Wednesday, September 8, 2010

Blog 1: Revising the Assessment Tool

Assessment is a tricky business – and it is increasingly a business, with outside organizations that require us to assess and those that can advise us on assessment. Some schools even have assessment officers or even assessment offices who/that are responsible for helping faculty to devise and revise assessment measures. This push toward more and better assessment is motivated by the desire to measure what goes well in college and what does not go well – and to determine what sort of difference a college education makes in your life, how it makes that difference, and how that difference can best be made. With so much money at stake – and students going into heavy debt in order to get a college education – it makes sense that we would do this. But money aside, we in the Humanities place intrinsic value on what we do (meaning that we value it for its own sake) and so want to do the best possible job that we can in helping you to understand the Humanities and, in doing so, helping you to gain the insight and skills and increased literacy and awareness that comes with such understanding.

Our primary assessment tool in Humanties I and II (HUMN 2001 and 2002) is an extemporaneous essay exam. Typically, you are asked to write an essay or two in response to a question that you may – but often do not exactly – know in advance. In this essay you compare and contrast cultures, and you analyze specific artistic productions of a culture. You receive a numeric grade that is itself a number formed from three numeric grades given independently by three different professors. In general, you receive no specific feedback (i.e., no feedback directed toward your essay and its particular strengths and weaknesses) and so have no clear sense of why you earned the grade you earned. There are reasons for this: with respect to the final score, it can (for a variety of reasons) get tricky when the exact grade of each instructor is known, and with respect to the lack of comments, it can get tricky if all three instructors comment and, more importantly, there is not enough time to comment on so many essays (many instructors have to two or three sections and so have to read eight to a hundred-and-twenty of these) in a timely fashion (since midterm and final grades are due so quickly, and, to complicate matters further, the team has to grade one stack and then quickly pass it along to teammates).

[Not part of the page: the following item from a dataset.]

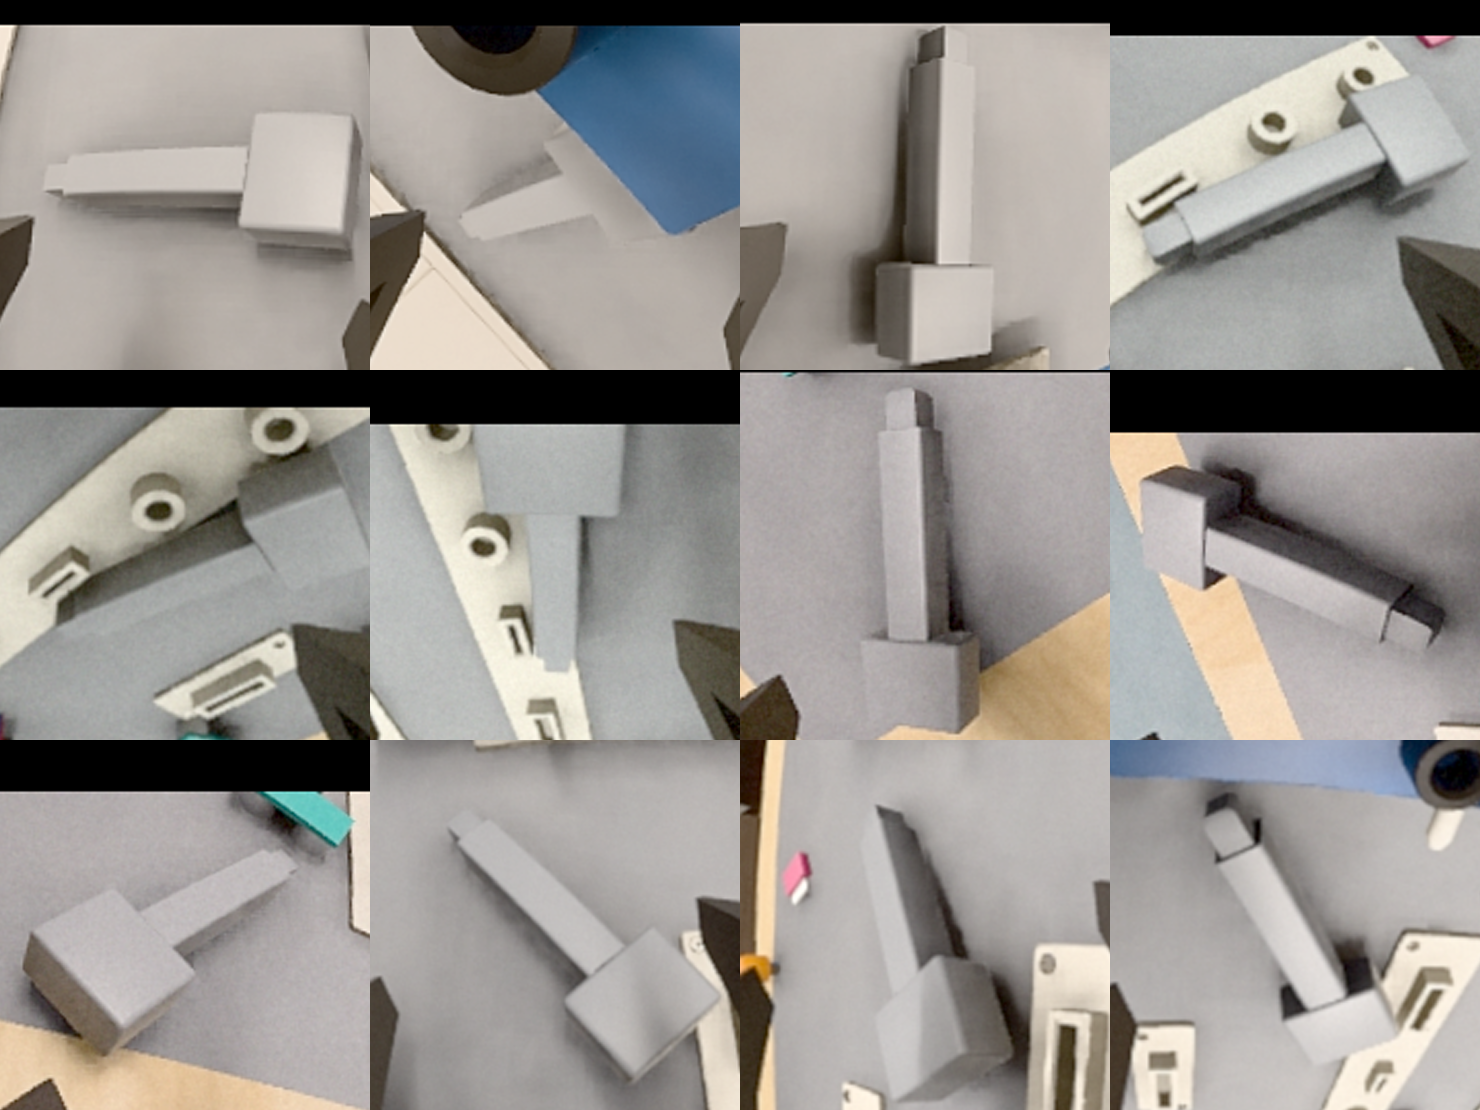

There are things about this process that I value. I think that the essay does indeed require you to do what we want you to be able to do as a result of this course, and I think that it shows whether or not and to what extent you have done this. However, it comes with certain consequences. First, the grading is not transparent. Second, there is no clear means for helping you to improve. Third, it is very difficult for an outsider to quickly assess this assessment. In other words, the essay has you do many things all at once, and each assessed part is not clearly broken out. This also makes it hard for students: students leave points on the table in part because they get caught up with composing and in the process skip over some of thinking for which we are looking. (We see a lot of filler – or things that might make for a nice Composition essay but are not necessary for our Humanities exams.) What is worse, you might not know whether you’re doing this, and if so, where and how you are doing it (“it” meaning ‘leaving points on the table’).

The assessment tool that we are attempting to devise – with your help – attempts to get you to do all the things that you should be doing in the essay, and it breaks them out into discrete parts. Thus, as Elizabeth noted in class, it is indeed an essay broken into parts. This should, we hope, have many advantages. First, it makes clear what should be there, so that if you skip some part of it, you do so knowingly. Thus, for instance, you shouldn’t lose points for failing to define terms in an essay, or making the historical context (background events and trends) clear, or not having a thesis – although many students do fail to provide those things in their essays. Second, students sometimes write unbalanced essays, meaning that they put too much into one part of the essay and so lose out on the points to be earned elsewhere. This sheet should help you to balance what you write. Third, you won’t have to worry about compositional skills, such as transitions and topic sentences and they like. Fourth, it is easier to practice the assessment with these sheets, whereas there’s no real practice (with feedback) with the essays. Fifth, the grading will be transparent: it will be clear where you do – or fail to – earn points. Lastly, since each sheet will focus on a specific discipline, we’ll each grade the one focused on our discipline – so we won’t each grade every one – and this will make grading go faster. In fact, we plan to grade as a team so that we can ask each other questions and calibrate our grading as we go. This is a large part of what will enable us to grade assessments throughout the semester and not just as midterm and final.

The assessments will still be tough, as should be clear from the bit of practice that we’ve done. You’ll have to know your stuff – historical context, period concepts, thematic questions, the focus pieces, and how to analyze those pieces. But our hope is that what we’re doing gives you greater awareness of what is going on, more control over what you are doing, and a more transparent sense of what you are graded on and how and why you earn the grade that you earn.